Good Enough Pray?

`CAN I reasonably expect an answer to my prayer? Am I good enough to deserve God's help?'' Whatever the form of the question, Christian Science unequivocally answers that we are already good enough to pray. The Bible says, for example, ``This then is the message which we have heard of him, and declare unto you, that God is light, and in him is no darkness at all.''1 The appearing of this divine light and goodness in human experience is as natural as the shining of the sun. So someone who turns wholeheartedly toward God in prayer begins to understand God as infinitely good and to see that an honest response to God's being is what empowers prayer.

Through spiritual revelation, reason, and proof, Mary Baker Eddy, the Discoverer and Founder of Christian Science, saw the great importance of accepting God's total goodness as a full and present reality. And she found that when you come to this spiritual idea freshly and are willing to fight to have it as primary in your life, a world more like that of the early Christians begins to open up. There is Christian healing of disease and sin, for example. There is more spiritual joy and the welling up of greater capacities for love.
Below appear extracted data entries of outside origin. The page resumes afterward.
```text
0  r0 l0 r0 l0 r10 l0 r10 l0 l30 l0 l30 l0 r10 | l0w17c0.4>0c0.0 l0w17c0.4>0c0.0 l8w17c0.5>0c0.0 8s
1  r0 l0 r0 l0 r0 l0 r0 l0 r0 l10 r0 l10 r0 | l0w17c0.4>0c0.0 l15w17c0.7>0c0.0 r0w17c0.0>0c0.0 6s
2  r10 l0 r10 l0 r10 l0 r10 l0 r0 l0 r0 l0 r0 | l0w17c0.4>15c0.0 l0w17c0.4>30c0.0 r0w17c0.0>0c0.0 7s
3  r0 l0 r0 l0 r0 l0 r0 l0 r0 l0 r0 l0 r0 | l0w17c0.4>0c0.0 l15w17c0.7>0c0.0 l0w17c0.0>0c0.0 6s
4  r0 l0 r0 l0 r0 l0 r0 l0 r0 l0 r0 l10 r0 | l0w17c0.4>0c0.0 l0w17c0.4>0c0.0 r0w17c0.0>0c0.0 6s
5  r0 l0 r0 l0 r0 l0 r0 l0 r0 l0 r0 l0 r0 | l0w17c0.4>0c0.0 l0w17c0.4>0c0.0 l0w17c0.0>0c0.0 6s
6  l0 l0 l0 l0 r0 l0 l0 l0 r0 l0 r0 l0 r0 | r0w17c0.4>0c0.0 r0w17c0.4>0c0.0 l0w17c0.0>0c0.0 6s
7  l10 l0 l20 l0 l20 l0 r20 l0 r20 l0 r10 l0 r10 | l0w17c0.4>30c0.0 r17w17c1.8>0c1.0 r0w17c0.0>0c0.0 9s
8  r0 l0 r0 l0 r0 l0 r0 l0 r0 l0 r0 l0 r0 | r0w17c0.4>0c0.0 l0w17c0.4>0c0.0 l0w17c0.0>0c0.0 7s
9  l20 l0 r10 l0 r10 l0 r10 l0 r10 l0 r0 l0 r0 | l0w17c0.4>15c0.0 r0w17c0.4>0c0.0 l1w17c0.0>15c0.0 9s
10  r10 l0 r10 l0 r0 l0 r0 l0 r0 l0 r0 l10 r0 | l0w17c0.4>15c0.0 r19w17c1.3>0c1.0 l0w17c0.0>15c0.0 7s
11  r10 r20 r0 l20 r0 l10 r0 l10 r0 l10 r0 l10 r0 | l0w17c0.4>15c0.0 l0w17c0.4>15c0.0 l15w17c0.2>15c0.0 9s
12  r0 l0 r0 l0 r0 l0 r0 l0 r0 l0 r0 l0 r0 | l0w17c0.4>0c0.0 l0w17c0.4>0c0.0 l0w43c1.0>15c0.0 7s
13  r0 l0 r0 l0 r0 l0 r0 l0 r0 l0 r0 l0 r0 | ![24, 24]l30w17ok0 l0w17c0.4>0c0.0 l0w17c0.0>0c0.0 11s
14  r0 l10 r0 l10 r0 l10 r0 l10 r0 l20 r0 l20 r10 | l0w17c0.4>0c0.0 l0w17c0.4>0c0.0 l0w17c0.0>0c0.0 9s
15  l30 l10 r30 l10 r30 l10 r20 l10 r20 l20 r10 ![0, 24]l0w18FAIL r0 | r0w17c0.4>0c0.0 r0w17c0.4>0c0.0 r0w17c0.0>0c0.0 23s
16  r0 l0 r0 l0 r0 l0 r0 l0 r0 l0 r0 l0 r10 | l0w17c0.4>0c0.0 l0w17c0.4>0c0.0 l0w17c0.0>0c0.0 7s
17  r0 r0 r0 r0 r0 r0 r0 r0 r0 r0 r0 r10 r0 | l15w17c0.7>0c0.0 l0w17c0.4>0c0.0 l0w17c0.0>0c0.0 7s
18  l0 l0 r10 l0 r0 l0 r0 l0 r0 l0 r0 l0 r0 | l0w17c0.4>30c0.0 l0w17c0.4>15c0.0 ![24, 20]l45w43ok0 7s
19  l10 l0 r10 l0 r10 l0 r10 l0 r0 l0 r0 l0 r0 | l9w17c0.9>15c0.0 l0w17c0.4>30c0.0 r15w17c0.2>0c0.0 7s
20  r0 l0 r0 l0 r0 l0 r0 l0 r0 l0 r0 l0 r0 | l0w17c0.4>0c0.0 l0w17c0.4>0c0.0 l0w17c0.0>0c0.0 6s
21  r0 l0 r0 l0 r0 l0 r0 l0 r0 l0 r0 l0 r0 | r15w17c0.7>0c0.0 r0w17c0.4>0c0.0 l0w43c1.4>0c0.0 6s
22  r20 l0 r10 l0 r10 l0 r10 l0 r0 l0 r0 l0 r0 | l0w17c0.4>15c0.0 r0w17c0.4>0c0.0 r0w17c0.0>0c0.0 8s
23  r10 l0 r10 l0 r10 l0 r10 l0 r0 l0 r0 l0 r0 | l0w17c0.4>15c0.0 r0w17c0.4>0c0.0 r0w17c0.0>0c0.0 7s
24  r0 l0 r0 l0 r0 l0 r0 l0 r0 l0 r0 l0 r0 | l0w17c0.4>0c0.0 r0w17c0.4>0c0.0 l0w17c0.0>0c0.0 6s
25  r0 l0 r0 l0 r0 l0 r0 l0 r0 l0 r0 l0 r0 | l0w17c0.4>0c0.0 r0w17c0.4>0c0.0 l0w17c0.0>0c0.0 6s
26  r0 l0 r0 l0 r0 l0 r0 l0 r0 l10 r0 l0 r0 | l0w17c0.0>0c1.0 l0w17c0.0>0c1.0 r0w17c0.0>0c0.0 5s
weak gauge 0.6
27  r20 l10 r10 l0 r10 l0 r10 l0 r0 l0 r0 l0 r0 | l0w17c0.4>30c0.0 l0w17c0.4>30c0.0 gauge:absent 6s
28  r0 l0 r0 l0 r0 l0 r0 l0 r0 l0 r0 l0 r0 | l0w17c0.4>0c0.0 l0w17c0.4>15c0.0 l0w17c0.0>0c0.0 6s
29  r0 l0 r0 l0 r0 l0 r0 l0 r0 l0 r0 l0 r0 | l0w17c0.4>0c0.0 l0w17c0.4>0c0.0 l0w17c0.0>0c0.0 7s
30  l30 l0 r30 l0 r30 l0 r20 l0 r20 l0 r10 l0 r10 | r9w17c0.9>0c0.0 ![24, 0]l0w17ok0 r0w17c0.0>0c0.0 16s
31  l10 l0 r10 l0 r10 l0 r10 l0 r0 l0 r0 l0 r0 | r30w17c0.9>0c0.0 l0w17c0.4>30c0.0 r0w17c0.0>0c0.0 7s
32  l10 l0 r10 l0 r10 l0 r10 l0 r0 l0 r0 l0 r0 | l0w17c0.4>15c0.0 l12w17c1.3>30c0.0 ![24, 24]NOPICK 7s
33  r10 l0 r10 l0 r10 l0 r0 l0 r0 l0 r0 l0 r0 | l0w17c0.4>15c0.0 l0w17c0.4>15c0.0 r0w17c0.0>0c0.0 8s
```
This is a different point of view from that meted out by the majority of society's communicators. Yet at times when conventional sense doesn't offer any hope, people are often willing to think in new ways. Many have found a startling practicality in accepting God as God. Then through their prayer -- their acknowledgment of God -- they are able to see something new. The universe and man truly perceived and understood, Christian Science teaches, literally belong to God.

Because this Christianly scientific fact is always there to be discerned, anyone at any point can turn from the life he or she has been leading and reach out toward the Christ, or Truth, and so feel the touch of Christ forgiving and embracing.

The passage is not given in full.